Совместными усилиями Жанна, Фредерика и Симонетта действительно преобразили ее. Она была восхитительна: если бы еще согласилась слегка подкраситься, возрождение стало бы полным.
– Неужто вы намерены носить траур до конца дней? – осведомилась Симонетта.
Обе женщины не сводили глаз друг с друга. Через мгновение покорная улыбка осветила застывшее лицо Северины.
– Чрезмерная печаль греховна, вы разве не знаете? – продолжала Симонетта. – Она означает утрату надежды, которая наряду с верой и милосердием является одной из главнейших добродетелей.
– Северина, не одни только монашенки служат Богу, – подхватила Жанна. – Господь отделил жизнь от смерти, и негоже людям смешивать их.
– Я любила мужа больше всего на свете, – прошептала Северина. – Люди забрали его у меня!
Она заплакала.
– Он не вам принадлежит, а Богу, – наставительно произнесла Жанна, подавая ей платок, чтобы осушить слезы. – Говорить о нем как о собственном достоянии – это своего рода алчность.

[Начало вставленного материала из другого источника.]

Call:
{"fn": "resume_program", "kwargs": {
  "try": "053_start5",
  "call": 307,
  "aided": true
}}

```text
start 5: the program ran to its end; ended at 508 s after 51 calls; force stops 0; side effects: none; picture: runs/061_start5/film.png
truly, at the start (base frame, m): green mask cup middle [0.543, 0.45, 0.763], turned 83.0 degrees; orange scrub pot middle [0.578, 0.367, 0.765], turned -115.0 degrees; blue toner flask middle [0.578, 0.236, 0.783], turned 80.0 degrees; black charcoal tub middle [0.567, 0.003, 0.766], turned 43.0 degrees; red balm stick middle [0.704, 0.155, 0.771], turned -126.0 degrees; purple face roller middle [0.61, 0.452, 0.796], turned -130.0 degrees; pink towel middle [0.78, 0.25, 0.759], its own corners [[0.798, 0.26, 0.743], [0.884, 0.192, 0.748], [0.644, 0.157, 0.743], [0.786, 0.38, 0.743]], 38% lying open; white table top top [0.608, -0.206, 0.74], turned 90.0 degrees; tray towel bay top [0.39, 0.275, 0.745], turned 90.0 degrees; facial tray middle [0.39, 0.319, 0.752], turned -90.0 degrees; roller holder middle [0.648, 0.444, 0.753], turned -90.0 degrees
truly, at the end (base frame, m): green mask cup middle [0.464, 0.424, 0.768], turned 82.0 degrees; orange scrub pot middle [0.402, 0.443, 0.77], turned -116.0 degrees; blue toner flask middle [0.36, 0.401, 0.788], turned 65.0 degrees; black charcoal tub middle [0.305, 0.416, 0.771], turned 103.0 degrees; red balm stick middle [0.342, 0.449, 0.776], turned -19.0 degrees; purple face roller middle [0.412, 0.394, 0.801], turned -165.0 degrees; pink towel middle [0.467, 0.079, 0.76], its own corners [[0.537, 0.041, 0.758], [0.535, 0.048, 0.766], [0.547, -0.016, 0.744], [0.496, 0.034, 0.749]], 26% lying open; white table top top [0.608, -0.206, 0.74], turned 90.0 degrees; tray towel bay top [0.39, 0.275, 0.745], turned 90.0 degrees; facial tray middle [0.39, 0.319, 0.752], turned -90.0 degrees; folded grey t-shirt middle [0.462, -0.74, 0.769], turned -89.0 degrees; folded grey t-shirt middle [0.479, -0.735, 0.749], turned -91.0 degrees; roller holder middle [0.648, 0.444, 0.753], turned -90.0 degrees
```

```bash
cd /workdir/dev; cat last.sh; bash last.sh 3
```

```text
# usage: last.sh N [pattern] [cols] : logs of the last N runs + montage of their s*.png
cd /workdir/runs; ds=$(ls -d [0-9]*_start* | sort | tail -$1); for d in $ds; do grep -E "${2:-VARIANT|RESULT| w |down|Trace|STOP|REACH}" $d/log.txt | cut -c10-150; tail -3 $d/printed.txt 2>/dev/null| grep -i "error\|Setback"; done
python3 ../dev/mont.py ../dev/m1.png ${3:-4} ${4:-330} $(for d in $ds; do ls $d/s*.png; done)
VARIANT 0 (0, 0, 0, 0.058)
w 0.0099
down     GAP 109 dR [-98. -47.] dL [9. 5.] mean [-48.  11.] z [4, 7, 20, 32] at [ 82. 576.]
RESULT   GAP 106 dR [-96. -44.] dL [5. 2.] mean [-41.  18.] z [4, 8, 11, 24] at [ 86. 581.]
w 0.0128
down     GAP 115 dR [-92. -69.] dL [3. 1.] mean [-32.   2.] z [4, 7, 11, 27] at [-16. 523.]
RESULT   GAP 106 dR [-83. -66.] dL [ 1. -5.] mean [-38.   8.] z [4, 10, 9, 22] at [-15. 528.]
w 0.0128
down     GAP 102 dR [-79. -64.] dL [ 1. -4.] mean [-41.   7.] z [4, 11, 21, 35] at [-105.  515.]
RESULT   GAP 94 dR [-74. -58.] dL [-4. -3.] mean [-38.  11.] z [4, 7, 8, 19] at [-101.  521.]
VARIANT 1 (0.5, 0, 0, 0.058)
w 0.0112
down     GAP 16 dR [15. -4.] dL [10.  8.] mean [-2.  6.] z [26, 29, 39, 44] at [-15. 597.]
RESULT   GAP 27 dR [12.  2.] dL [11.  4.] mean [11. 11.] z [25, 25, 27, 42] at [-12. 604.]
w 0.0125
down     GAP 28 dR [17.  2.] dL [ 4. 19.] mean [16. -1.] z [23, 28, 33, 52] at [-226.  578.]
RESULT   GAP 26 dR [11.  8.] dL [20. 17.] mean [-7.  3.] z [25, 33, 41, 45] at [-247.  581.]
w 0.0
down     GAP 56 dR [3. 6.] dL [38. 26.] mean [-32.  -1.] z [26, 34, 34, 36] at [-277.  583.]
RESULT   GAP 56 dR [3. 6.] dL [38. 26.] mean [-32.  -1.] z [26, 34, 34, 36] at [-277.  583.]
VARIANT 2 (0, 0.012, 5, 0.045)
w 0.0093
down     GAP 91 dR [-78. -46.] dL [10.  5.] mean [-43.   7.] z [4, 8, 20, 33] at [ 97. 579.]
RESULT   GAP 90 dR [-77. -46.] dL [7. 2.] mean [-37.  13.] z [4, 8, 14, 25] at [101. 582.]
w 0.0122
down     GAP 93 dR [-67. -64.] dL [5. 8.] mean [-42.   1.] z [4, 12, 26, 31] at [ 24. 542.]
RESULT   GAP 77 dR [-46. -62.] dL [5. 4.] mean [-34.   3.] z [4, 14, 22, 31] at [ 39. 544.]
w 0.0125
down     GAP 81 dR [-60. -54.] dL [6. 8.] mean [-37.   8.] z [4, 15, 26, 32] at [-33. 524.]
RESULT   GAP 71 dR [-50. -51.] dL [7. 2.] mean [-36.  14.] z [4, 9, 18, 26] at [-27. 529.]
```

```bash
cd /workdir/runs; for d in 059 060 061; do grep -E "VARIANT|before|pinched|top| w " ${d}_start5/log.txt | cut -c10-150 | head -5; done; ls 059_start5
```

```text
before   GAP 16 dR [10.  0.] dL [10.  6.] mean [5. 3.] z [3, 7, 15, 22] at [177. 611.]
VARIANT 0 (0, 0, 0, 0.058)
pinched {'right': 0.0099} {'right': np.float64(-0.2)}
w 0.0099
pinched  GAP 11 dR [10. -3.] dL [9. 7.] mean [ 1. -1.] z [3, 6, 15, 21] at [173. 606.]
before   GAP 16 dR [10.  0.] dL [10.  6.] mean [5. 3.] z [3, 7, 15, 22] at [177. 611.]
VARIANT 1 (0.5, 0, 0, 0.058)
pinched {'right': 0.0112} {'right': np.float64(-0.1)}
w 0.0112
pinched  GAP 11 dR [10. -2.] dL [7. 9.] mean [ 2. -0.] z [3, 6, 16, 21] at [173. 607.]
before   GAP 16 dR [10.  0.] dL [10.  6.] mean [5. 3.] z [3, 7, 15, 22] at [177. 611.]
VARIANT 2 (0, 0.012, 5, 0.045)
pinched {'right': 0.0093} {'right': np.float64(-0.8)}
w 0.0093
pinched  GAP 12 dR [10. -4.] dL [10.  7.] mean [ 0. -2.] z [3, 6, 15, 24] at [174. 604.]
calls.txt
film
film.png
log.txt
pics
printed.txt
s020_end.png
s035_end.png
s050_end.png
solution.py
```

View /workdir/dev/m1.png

– И детей от него у меня нет! – пожаловалась Северина.
– Неужто вы принесете в жертву покойнику свое потомство? – вмешалась Симонетта. – Ведь это варварство!
Северина задумалась.
– Наверное, вы правы, – со вздохом уступила она.
– Позвольте мне слегка подкрасить вам губы, – сказала Жанна.
Северину нельзя было узнать: Анжела и Феррандо раскрыли рот от удивления, когда увидели дочь, вошедшую в залу в сопровождении Жанны и Симонетты.
– Да ты просто колдунья! – шепнула Анжела Жанне.
Леонс Дульсе внимательно разглядывал молодую женщину. Теперь оставалось надеяться, что природа сделает свое дело.
Леонс сразу приступил к ухаживанию. Все с изумлением увидели улыбку Северины.
На следующий день Леонс и Северина вместе отправились на сбор винограда. Молодая женщина заливисто смеялась. Вскоре они стали неразлучны. Ночью их отделяла друг от друга одна тонкая перегородка, ибо Жанна выделила им две соседние спальни в новом крыле дома.
Через шесть дней или, точнее, ночей обитатели дома л'Эстуалей проснулись от коротких, но весьма характерных вскриков. Никто не встревожился – напротив, радость была всеобщей. Забытое после двух лет вдовства наслаждение полностью исцелило печаль Северины.
Франц Эккарт пробормотал:
– Ты настоящая сводня.
Жанна фыркнула. Утром следующего дня лицо Северины, цветущее и одновременно утомленное, яснее слов объяснило, что произошло ночью. Феррандо, отведя Жанну в сторонку, обнял ее за талию и с заговорщицким видом шепнул:
– Мы с Анжелой благодарим тебя.
Анжела подарила Жанне крупную жемчужину причудливой формы на золотой цепочке. Она отлично сочеталась с бархатной шапочкой.
Леонс Дульсе вошел в клан.
Таинственный узор, вытканный золотом и серебром, который то появлялся, то исчезал на Великом ковре, своих последних узелков еще не завязал.